Thomas Cushing Wm: Phillips
R Dana W Molineux2
Saml Adams Ebenezer Storer
John Hancock Wm Greenleaf

Benjamin Franklin Esqr

Endorsed: Comtee of Boston about abuse of the Town in England 1770

[Note numbering follows the Franklin Papers source.]

2See above, XVI, 44.

3See BF to Cooper above, June 8; W. H. Whitmore et al., eds., Reports of the Record Commissioners of the City of Boston (39 vols., Boston, 1881–1909), XVIII, 15–16, 18, 34; Frederic Kidder, History of the Boston Massacre … (Albany, 1870), pp. 110–13; Randolph G. Adams, “New Light on the Boston Massacre,” Amer. Antiquarian Soc. Proc., new ser., XLVII (1938), 314, 319.

4Boston Gaz., July 16, 1770. The letter is printed in Harry A. Cushing, ed., The Writings of Samuel Adams (4 vols., New York, 1904–08), II, 10–18, from which minor errors in the MS have been silently corrected.

5On May 7 the House of Commons received copies of the Bostonians’ Narrative and other material, including unidentified depositions: Journals of the House of Commons, XXXII, 961–2. The House did nothing except debate the general disorders in America, but in late June the Privy Council held a full inquiry: Acts Privy Court., Col., v, 246–62.

6The commander’s last name was Hood. For his sailing see Mass. Gaz.; and the Boston Weekly News-Letter, July 5, and for his arrival Lloyd’s Evening Post, Aug. 10–13, 1770. His ship is not to be confused with another of the same name and also out of Boston, mentioned in BF to Galloway above, June 26.

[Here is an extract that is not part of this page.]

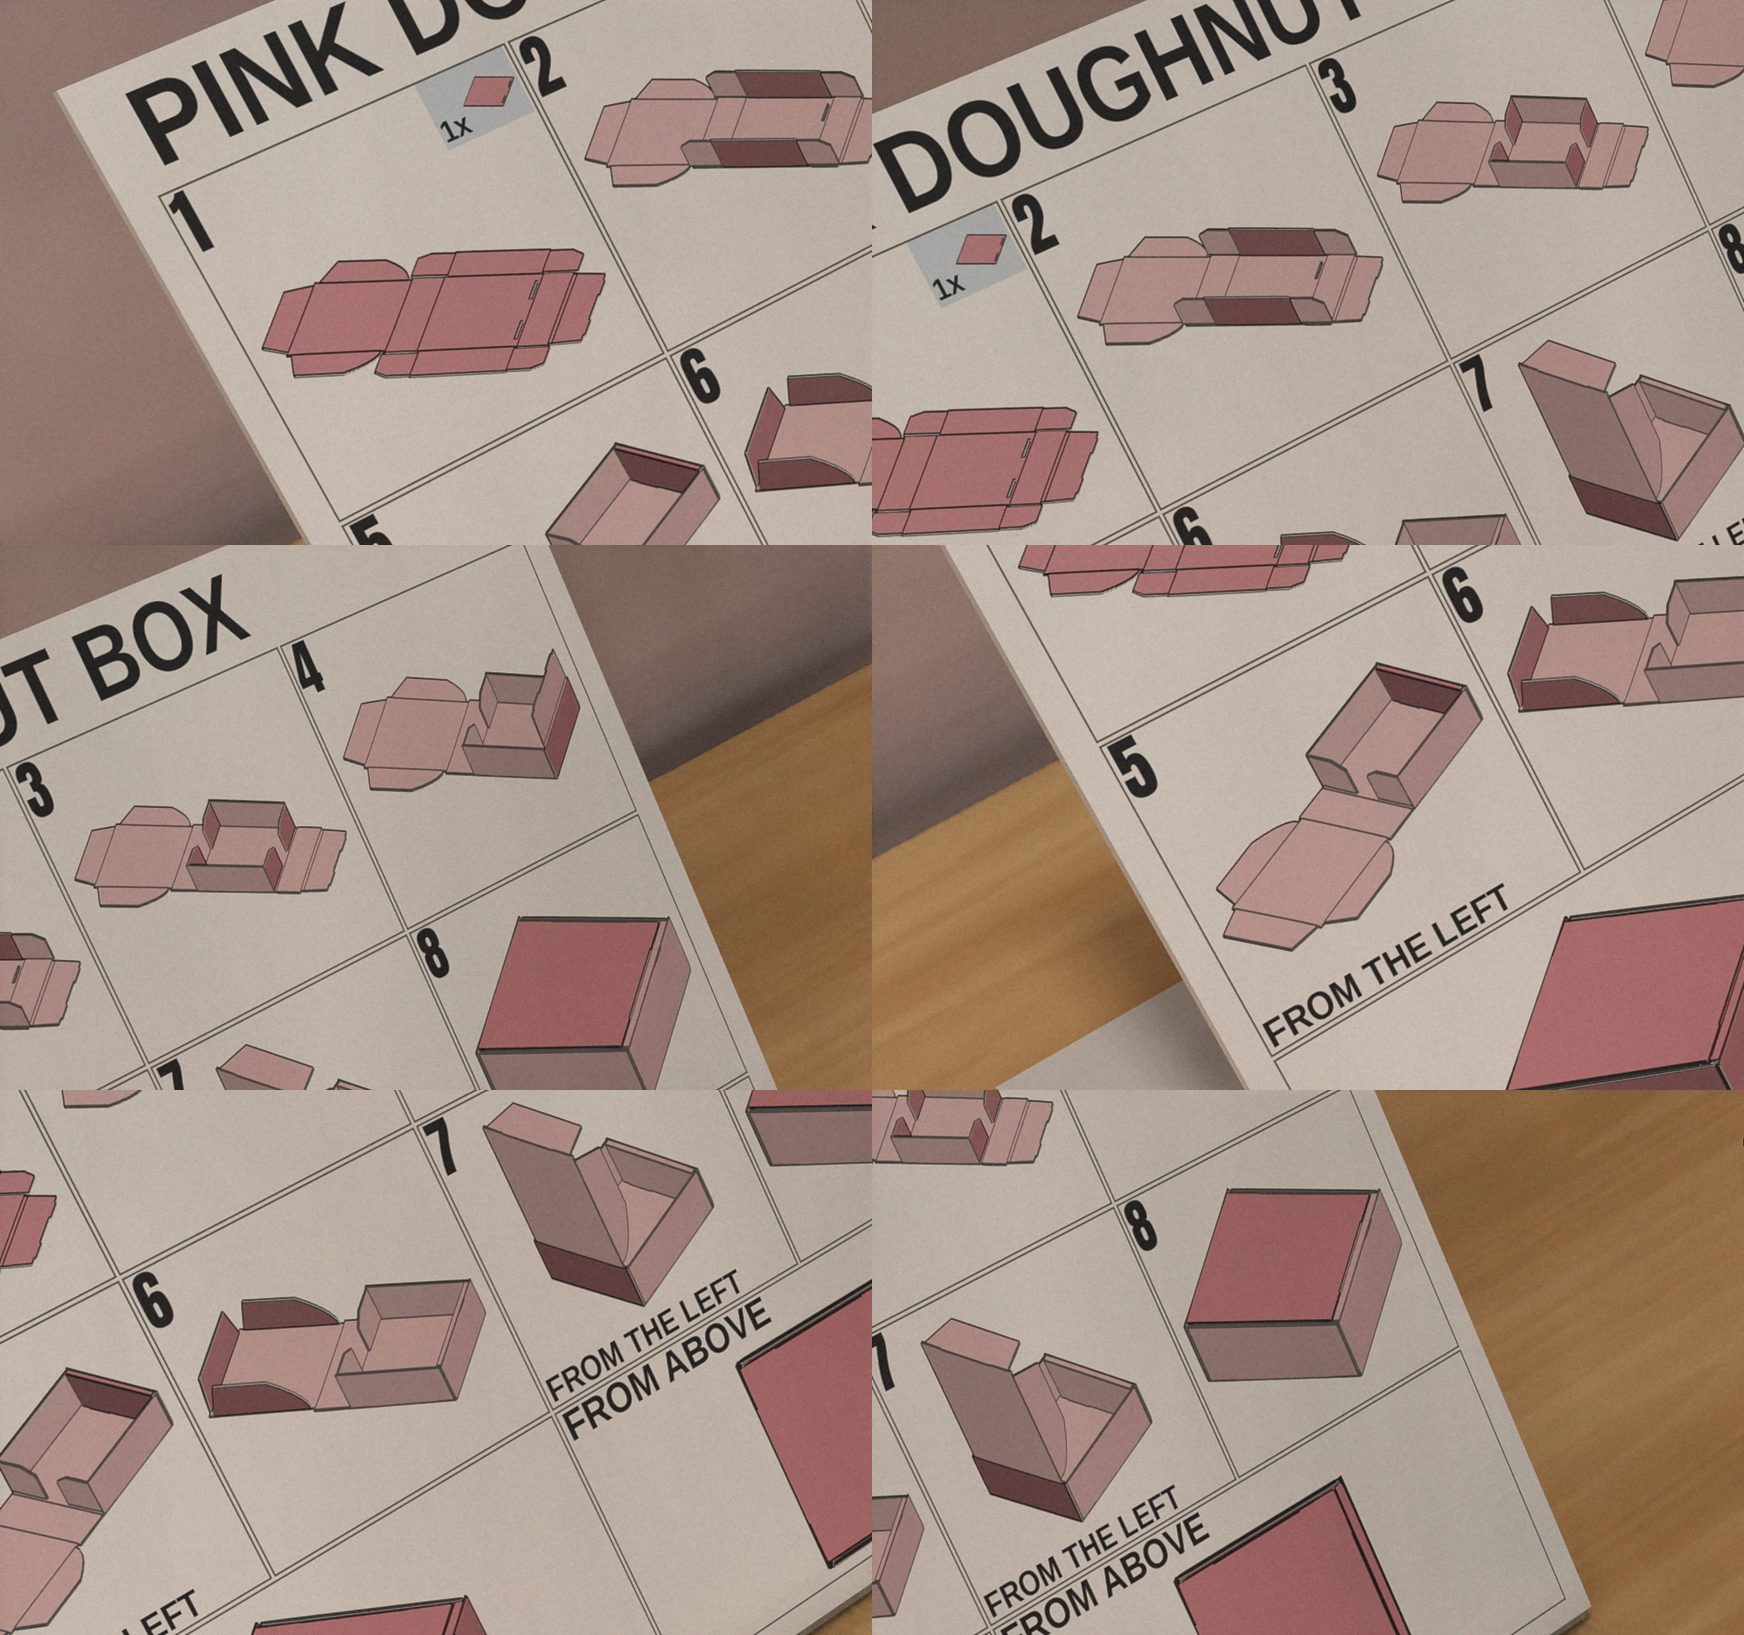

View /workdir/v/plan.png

7This attempt to bring anonymous writers into the open, although it did not succeed as the Committee had hoped, may have had some effect in inducing Stephen Sayre, an American-born merchant in London, to warn Samuel Adams a few months later of damaging letters from Lieut. Gov. Thomas Hutchinson: Cushing, op. cit., II, 67–8. The Committee’s reasons, as given here, for wanting to expose such correspondence are similar to those BF advanced in 1772, when he sent the original letters of Hutchinson and others to Thomas Cushing; see Smyth, Writings, VI, 166.

8Printed in Adams, op. cit. n. 3, pp. 314–17.

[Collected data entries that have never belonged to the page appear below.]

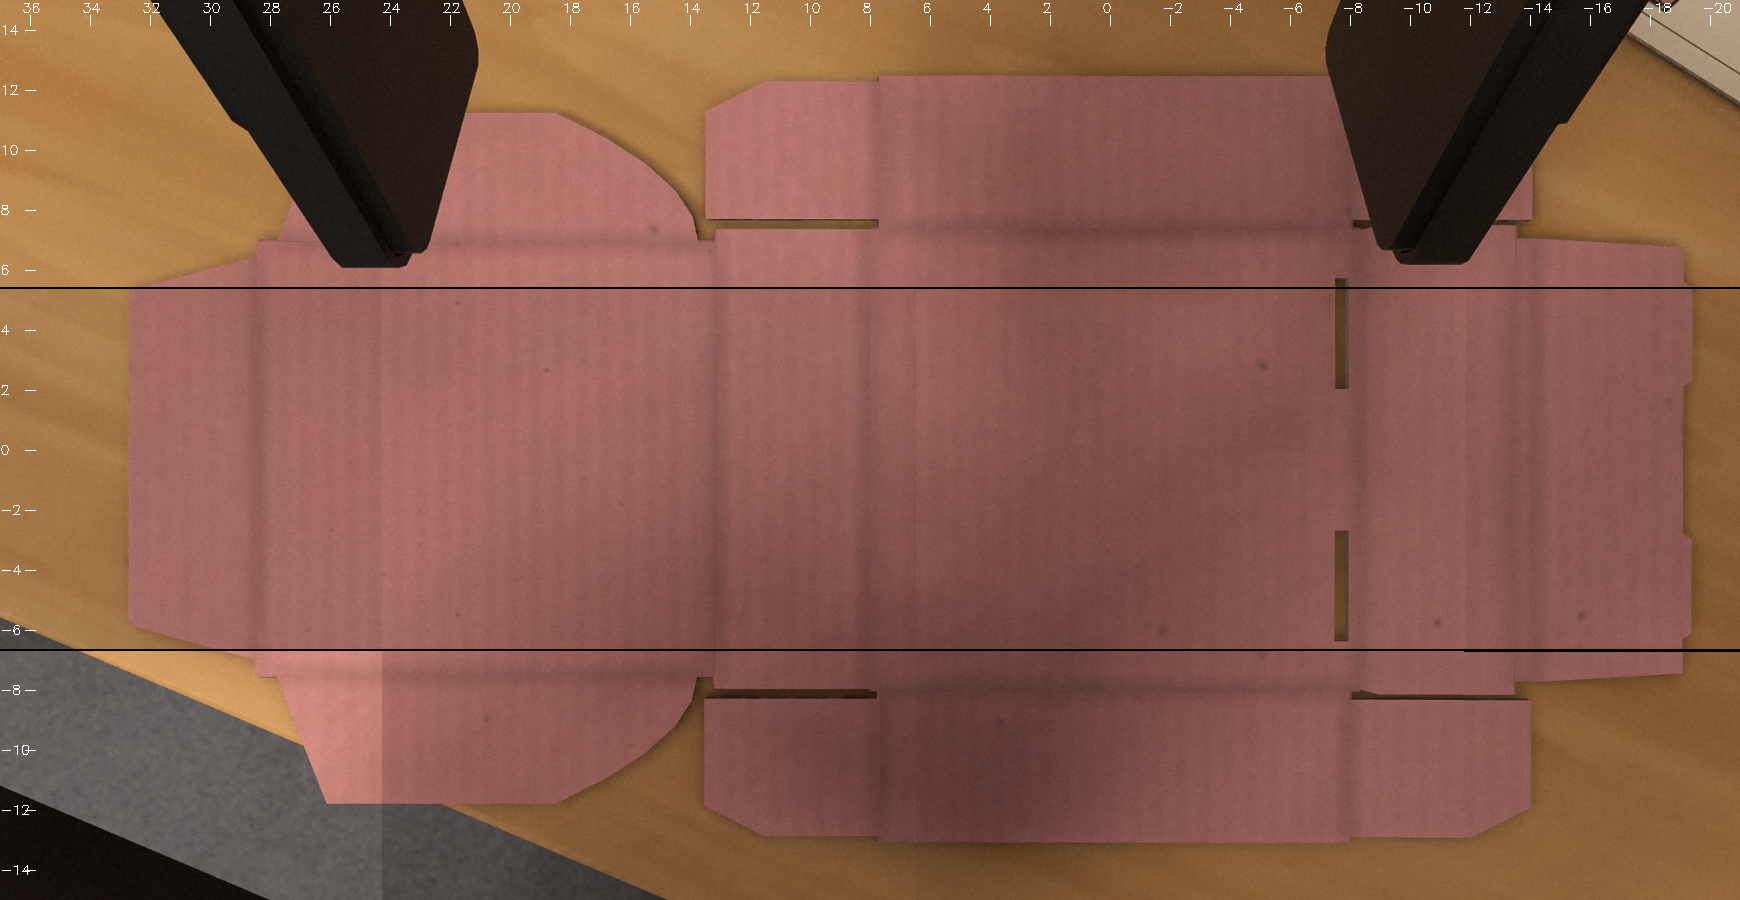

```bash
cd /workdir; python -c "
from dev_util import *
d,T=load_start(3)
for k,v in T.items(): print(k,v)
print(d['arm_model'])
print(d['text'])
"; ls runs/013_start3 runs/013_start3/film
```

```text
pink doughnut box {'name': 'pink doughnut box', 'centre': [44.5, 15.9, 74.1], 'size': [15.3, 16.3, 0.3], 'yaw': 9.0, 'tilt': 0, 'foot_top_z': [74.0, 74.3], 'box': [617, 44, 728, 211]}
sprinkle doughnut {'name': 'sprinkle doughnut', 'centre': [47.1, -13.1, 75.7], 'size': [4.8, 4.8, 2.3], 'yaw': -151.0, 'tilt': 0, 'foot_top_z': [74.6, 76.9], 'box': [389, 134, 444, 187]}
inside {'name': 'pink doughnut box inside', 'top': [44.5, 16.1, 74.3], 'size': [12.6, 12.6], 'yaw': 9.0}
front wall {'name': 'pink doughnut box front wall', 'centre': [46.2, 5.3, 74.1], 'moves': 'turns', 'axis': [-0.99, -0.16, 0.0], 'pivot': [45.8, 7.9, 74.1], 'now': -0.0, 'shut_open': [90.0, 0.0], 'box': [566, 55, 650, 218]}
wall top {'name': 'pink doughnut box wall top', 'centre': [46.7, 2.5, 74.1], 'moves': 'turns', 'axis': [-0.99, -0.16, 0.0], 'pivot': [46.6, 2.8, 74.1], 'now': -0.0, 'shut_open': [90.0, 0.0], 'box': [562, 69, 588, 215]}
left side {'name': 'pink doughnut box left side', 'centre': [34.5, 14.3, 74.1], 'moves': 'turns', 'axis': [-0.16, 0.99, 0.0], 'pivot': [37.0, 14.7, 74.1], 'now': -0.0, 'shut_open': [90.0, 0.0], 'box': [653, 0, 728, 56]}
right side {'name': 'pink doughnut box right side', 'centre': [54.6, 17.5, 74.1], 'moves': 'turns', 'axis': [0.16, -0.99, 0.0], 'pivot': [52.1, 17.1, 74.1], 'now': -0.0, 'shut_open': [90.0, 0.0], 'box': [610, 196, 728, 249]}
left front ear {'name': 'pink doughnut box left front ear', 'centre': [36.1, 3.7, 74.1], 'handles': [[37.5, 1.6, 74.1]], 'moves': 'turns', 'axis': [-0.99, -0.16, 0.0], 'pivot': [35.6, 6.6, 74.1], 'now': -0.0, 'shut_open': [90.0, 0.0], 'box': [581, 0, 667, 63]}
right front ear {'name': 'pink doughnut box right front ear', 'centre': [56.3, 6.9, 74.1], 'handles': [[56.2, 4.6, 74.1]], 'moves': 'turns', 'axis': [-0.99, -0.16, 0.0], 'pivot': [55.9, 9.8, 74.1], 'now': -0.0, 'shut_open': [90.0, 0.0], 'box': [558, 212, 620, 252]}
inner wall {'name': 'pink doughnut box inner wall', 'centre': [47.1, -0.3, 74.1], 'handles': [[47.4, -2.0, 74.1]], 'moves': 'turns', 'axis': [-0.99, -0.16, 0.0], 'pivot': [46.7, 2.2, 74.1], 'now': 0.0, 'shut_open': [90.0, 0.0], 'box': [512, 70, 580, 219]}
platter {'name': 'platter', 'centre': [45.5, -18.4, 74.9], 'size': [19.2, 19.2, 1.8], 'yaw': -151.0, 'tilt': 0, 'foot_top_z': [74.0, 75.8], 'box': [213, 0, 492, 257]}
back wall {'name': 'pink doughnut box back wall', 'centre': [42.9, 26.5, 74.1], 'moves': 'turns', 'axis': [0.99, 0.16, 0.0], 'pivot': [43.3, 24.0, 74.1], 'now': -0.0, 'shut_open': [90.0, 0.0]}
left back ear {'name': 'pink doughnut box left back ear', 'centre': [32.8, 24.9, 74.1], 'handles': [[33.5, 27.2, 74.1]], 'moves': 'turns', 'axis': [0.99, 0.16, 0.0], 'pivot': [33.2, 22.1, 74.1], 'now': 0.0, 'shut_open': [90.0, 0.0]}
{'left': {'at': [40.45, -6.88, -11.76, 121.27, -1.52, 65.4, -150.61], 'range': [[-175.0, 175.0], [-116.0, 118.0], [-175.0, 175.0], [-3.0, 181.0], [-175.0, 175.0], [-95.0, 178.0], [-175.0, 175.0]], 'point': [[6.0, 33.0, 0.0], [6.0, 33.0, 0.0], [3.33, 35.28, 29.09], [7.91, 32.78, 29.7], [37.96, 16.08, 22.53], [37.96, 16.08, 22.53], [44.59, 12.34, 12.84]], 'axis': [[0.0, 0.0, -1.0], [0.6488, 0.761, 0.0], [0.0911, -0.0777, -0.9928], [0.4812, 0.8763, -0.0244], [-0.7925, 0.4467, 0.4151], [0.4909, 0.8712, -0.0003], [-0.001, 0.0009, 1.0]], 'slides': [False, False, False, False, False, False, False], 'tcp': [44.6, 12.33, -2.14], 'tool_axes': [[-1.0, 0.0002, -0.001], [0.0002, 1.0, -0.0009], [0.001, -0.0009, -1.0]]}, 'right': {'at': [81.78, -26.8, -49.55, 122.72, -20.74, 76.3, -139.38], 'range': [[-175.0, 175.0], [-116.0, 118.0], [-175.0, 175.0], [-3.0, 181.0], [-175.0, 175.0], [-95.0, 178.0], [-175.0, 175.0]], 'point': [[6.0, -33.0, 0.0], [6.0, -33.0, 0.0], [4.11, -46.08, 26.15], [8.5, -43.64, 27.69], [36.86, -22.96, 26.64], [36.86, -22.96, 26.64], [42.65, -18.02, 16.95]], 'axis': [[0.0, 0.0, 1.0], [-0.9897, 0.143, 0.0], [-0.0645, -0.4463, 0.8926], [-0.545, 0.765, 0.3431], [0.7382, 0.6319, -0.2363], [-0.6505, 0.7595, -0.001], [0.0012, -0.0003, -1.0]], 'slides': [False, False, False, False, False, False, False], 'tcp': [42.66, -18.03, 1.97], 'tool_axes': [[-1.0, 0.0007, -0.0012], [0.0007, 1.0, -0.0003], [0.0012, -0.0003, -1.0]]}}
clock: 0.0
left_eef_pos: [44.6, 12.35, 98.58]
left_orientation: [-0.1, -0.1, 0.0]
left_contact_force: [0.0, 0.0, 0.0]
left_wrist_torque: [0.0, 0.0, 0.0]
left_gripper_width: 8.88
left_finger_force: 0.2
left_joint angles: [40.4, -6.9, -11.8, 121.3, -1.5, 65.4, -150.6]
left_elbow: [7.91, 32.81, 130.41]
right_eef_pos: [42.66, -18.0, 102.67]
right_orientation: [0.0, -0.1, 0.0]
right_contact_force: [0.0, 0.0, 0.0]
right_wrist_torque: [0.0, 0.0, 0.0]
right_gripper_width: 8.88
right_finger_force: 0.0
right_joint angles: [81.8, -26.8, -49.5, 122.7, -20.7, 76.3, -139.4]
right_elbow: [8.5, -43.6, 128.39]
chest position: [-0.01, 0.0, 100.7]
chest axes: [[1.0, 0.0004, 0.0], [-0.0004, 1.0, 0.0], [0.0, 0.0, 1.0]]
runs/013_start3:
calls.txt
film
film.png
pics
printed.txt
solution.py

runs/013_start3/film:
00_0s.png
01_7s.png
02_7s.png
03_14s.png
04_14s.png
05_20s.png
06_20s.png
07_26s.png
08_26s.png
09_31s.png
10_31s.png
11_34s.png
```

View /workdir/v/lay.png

9Thomas Greenwood’s deposition is in Kidder, op. cit., n. 3, pp. 106–9. Bostonians were quick to distrust any deposition taken by Justice James Murray, a fervent Loyalist who insisted that justice be done to Preston. See Adams, op. cit., p. 324; Nina M. Tiffany, ed., Letters of James Murray, Loyalist (Boston, 1901), pp. 158–61, 173–4,

1Sheriff Stephen Greenleaf was the brother of the Greenleaf who signed this letter; see Sibley’s Harvard Graduates, VII, 188. For the long delay before Preston was tried see Hiller B. Zobel, The Boston Massacre (New York, [1970]), pp. 206–40.

2The only signer not identified above (XVI, 45, 223, 273). He was a leader of the Sons of Liberty, but his conduct had already roused suspicion; see G. B. Warden, Boston, 1689–1776 (Boston, 1970), pp. 251, 253. A ninth member of the Committee was Dr. Joseph Warren.